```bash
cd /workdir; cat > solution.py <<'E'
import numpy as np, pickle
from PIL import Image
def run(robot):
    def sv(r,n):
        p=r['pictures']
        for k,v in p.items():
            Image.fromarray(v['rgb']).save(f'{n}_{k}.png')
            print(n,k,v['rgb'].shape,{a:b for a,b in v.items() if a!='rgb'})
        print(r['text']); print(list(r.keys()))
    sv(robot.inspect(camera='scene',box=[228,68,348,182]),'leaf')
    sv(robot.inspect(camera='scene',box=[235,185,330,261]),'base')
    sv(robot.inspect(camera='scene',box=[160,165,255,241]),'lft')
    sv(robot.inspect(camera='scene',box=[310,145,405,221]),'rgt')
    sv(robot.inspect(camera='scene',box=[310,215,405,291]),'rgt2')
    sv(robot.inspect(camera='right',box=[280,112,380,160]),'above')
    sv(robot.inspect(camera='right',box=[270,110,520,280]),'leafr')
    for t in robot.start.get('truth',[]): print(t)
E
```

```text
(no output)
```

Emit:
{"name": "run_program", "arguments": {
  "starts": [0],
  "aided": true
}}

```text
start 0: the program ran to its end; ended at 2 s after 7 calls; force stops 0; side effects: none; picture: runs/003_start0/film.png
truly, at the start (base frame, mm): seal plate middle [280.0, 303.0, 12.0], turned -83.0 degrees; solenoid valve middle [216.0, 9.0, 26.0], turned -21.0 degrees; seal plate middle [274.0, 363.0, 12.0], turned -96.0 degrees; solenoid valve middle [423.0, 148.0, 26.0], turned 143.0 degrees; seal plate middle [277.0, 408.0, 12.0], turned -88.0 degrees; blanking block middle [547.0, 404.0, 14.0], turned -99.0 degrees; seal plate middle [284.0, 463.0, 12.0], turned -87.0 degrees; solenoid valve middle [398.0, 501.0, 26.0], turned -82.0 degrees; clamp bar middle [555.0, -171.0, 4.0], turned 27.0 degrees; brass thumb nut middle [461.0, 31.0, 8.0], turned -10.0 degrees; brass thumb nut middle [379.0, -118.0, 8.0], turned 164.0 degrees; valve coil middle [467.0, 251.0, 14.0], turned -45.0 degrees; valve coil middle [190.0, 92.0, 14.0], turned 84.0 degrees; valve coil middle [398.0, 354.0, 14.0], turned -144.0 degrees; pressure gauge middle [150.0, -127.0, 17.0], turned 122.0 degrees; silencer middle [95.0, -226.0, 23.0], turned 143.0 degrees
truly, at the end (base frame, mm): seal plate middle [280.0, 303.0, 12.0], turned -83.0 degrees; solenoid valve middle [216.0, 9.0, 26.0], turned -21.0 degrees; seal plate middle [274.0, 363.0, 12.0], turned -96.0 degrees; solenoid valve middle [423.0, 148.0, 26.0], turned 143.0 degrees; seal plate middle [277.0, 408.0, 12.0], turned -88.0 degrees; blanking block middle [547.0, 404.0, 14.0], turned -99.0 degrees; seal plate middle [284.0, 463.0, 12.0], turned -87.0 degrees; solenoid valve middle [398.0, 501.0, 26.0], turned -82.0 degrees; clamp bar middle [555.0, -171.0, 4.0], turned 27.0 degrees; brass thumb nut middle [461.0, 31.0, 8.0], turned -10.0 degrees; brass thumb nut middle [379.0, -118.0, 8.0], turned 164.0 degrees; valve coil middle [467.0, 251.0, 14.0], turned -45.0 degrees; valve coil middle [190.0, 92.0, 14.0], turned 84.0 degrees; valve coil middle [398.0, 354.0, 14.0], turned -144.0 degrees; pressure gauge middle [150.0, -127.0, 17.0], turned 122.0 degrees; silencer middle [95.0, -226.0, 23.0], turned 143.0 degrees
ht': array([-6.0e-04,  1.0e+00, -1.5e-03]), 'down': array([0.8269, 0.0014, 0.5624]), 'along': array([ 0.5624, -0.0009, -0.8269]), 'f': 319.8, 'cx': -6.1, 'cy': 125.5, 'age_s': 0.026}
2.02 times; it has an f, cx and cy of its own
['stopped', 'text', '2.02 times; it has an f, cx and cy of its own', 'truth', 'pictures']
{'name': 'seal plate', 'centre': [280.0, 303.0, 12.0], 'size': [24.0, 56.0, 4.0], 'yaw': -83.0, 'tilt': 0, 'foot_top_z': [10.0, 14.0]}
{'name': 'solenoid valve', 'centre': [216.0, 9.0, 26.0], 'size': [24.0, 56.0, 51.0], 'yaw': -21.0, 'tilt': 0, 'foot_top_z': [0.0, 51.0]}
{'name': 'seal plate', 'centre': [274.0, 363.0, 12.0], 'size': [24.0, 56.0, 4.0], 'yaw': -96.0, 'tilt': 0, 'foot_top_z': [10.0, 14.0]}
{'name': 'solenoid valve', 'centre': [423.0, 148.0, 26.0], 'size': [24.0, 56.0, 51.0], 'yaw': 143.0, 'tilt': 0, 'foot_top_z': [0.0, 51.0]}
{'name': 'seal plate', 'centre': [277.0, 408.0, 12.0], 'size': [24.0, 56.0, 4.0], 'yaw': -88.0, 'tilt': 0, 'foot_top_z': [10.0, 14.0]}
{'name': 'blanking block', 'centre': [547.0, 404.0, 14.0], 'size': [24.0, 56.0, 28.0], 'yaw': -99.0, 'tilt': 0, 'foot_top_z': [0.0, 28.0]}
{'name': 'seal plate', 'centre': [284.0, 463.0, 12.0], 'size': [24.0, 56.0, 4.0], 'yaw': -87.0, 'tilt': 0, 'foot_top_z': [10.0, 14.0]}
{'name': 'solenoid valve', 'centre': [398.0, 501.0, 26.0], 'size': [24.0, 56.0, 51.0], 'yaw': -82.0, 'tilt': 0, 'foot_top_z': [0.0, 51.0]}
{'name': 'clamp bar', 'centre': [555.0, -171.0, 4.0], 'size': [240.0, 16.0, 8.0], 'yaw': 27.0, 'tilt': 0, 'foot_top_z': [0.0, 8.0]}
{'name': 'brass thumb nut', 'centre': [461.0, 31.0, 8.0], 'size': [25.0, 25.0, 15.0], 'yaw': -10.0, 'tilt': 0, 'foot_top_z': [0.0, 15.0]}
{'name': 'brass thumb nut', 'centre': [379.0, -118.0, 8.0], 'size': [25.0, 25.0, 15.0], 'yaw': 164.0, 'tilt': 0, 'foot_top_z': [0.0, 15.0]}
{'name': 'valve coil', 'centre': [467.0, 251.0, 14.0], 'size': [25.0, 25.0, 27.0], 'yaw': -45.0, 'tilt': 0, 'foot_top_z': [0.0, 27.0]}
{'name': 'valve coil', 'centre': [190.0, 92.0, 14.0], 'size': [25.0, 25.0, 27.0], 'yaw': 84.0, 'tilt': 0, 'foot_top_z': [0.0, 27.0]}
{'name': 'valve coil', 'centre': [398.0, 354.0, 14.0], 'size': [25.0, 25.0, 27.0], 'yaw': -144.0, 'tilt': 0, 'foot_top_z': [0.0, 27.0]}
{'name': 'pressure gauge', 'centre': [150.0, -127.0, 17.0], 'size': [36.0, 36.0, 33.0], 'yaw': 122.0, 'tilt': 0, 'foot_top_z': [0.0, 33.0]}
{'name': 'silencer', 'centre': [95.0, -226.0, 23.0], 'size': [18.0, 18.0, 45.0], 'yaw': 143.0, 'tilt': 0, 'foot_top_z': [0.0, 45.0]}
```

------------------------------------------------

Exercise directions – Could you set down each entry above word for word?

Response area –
```bash
cd /workdir; cat > solution.py <<'E'
import numpy as np, pickle
from PIL import Image
def run(robot):
    def sv(r,n):
        p=r['pictures']
        for k,v in p.items():
            Image.fromarray(v['rgb']).save(f'{n}_{k}.png')
            print(n,k,v['rgb'].shape,{a:b for a,b in v.items() if a!='rgb'})
        print(r['text']); print(list(r.keys()))
    sv(robot.inspect(camera='scene',box=[228,68,348,182]),'leaf')
    sv(robot.inspect(camera='scene',box=[235,185,330,261]),'base')
    sv(robot.inspect(camera='scene',box=[160,165,255,241]),'lft')
    sv(robot.inspect(camera='scene',box=[310,145,405,221]),'rgt')
    sv(robot.inspect(camera='scene',box=[310,215,405,291]),'rgt2')
    sv(robot.inspect(camera='right',box=[280,112,380,160]),'above')
    sv(robot.inspect(camera='right',box=[270,110,520,280]),'leafr')
    for t in robot.start.get('truth',[]): print(t)
E
```

```text
(no output)
```

Emit:
{"name": "run_program", "arguments": {
  "starts": [0],
  "aided": true
}}

```text
start 0: the program ran to its end; ended at 2 s after 7 calls; force stops 0; side effects: none; picture: runs/003_start0/film.png
truly, at the start (base frame, mm): seal plate middle [280.0, 303.0, 12.0], turned -83.0 degrees; solenoid valve middle [216.0, 9.0, 26.0], turned -21.0 degrees; seal plate middle [274.0, 363.0, 12.0], turned -96.0 degrees; solenoid valve middle [423.0, 148.0, 26.0], turned 143.0 degrees; seal plate middle [277.0, 408.0, 12.0], turned -88.0 degrees; blanking block middle [547.0, 404.0, 14.0], turned -99.0 degrees; seal plate middle [284.0, 463.0, 12.0], turned -87.0 degrees; solenoid valve middle [398.0, 501.0, 26.0], turned -82.0 degrees; clamp bar middle [555.0, -171.0, 4.0], turned 27.0 degrees; brass thumb nut middle [461.0, 31.0, 8.0], turned -10.0 degrees; brass thumb nut middle [379.0, -118.0, 8.0], turned 164.0 degrees; valve coil middle [467.0, 251.0, 14.0], turned -45.0 degrees; valve coil middle [190.0, 92.0, 14.0], turned 84.0 degrees; valve coil middle [398.0, 354.0, 14.0], turned -144.0 degrees; pressure gauge middle [150.0, -127.0, 17.0], turned 122.0 degrees; silencer middle [95.0, -226.0, 23.0], turned 143.0 degrees
truly, at the end (base frame, mm): seal plate middle [280.0, 303.0, 12.0], turned -83.0 degrees; solenoid valve middle [216.0, 9.0, 26.0], turned -21.0 degrees; seal plate middle [274.0, 363.0, 12.0], turned -96.0 degrees; solenoid valve middle [423.0, 148.0, 26.0], turned 143.0 degrees; seal plate middle [277.0, 408.0, 12.0], turned -88.0 degrees; blanking block middle [547.0, 404.0, 14.0], turned -99.0 degrees; seal plate middle [284.0, 463.0, 12.0], turned -87.0 degrees; solenoid valve middle [398.0, 501.0, 26.0], turned -82.0 degrees; clamp bar middle [555.0, -171.0, 4.0], turned 27.0 degrees; brass thumb nut middle [461.0, 31.0, 8.0], turned -10.0 degrees; brass thumb nut middle [379.0, -118.0, 8.0], turned 164.0 degrees; valve coil middle [467.0, 251.0, 14.0], turned -45.0 degrees; valve coil middle [190.0, 92.0, 14.0], turned 84.0 degrees; valve coil middle [398.0, 354.0, 14.0], turned -144.0 degrees; pressure gauge middle [150.0, -127.0, 17.0], turned 122.0 degrees; silencer middle [95.0, -226.0, 23.0], turned 143.0 degrees
ht': array([-6.0e-04,  1.0e+00, -1.5e-03]), 'down': array([0.8269, 0.0014, 0.5624]), 'along': array([ 0.5624, -0.0009, -0.8269]), 'f': 319.8, 'cx': -6.1, 'cy': 125.5, 'age_s': 0.026}
2.02 times; it has an f, cx and cy of its own
['stopped', 'text', '2.02 times; it has an f, cx and cy of its own', 'truth', 'pictures']
{'name': 'seal plate', 'centre': [280.0, 303.0, 12.0], 'size': [24.0, 56.0, 4.0], 'yaw': -83.0, 'tilt': 0, 'foot_top_z': [10.0, 14.0]}
{'name': 'solenoid valve', 'centre': [216.0, 9.0, 26.0], 'size': [24.0, 56.0, 51.0], 'yaw': -21.0, 'tilt': 0, 'foot_top_z': [0.0, 51.0]}
{'name': 'seal plate', 'centre': [274.0, 363.0, 12.0], 'size': [24.0, 56.0, 4.0], 'yaw': -96.0, 'tilt': 0, 'foot_top_z': [10.0, 14.0]}
{'name': 'solenoid valve', 'centre': [423.0, 148.0, 26.0], 'size': [24.0, 56.0, 51.0], 'yaw': 143.0, 'tilt': 0, 'foot_top_z': [0.0, 51.0]}
{'name': 'seal plate', 'centre': [277.0, 408.0, 12.0], 'size': [24.0, 56.0, 4.0], 'yaw': -88.0, 'tilt': 0, 'foot_top_z': [10.0, 14.0]}
{'name': 'blanking block', 'centre': [547.0, 404.0, 14.0], 'size': [24.0, 56.0, 28.0], 'yaw': -99.0, 'tilt': 0, 'foot_top_z': [0.0, 28.0]}
{'name': 'seal plate', 'centre': [284.0, 463.0, 12.0], 'size': [24.0, 56.0, 4.0], 'yaw': -87.0, 'tilt': 0, 'foot_top_z': [10.0, 14.0]}
{'name': 'solenoid valve', 'centre': [398.0, 501.0, 26.0], 'size': [24.0, 56.0, 51.0], 'yaw': -82.0, 'tilt': 0, 'foot_top_z': [0.0, 51.0]}
{'name': 'clamp bar', 'centre': [555.0, -171.0, 4.0], 'size': [240.0, 16.0, 8.0], 'yaw': 27.0, 'tilt': 0, 'foot_top_z': [0.0, 8.0]}
{'name': 'brass thumb nut', 'centre': [461.0, 31.0, 8.0], 'size': [25.0, 25.0, 15.0], 'yaw': -10.0, 'tilt': 0, 'foot_top_z': [0.0, 15.0]}
{'name': 'brass thumb nut', 'centre': [379.0, -118.0, 8.0], 'size': [25.0, 25.0, 15.0], 'yaw': 164.0, 'tilt': 0, 'foot_top_z': [0.0, 15.0]}
{'name': 'valve coil', 'centre': [467.0, 251.0, 14.0], 'size': [25.0, 25.0, 27.0], 'yaw': -45.0, 'tilt': 0, 'foot_top_z': [0.0, 27.0]}
{'name': 'valve coil', 'centre': [190.0, 92.0, 14.0], 'size': [25.0, 25.0, 27.0], 'yaw': 84.0, 'tilt': 0, 'foot_top_z': [0.0, 27.0]}
{'name': 'valve coil', 'centre': [398.0, 354.0, 14.0], 'size': [25.0, 25.0, 27.0], 'yaw': -144.0, 'tilt': 0, 'foot_top_z': [0.0, 27.0]}
{'name': 'pressure gauge', 'centre': [150.0, -127.0, 17.0], 'size': [36.0, 36.0, 33.0], 'yaw': 122.0, 'tilt': 0, 'foot_top_z': [0.0, 33.0]}
{'name': 'silencer', 'centre': [95.0, -226.0, 23.0], 'size': [18.0, 18.0, 45.0], 'yaw': 143.0, 'tilt': 0, 'foot_top_z': [0.0, 45.0]}
```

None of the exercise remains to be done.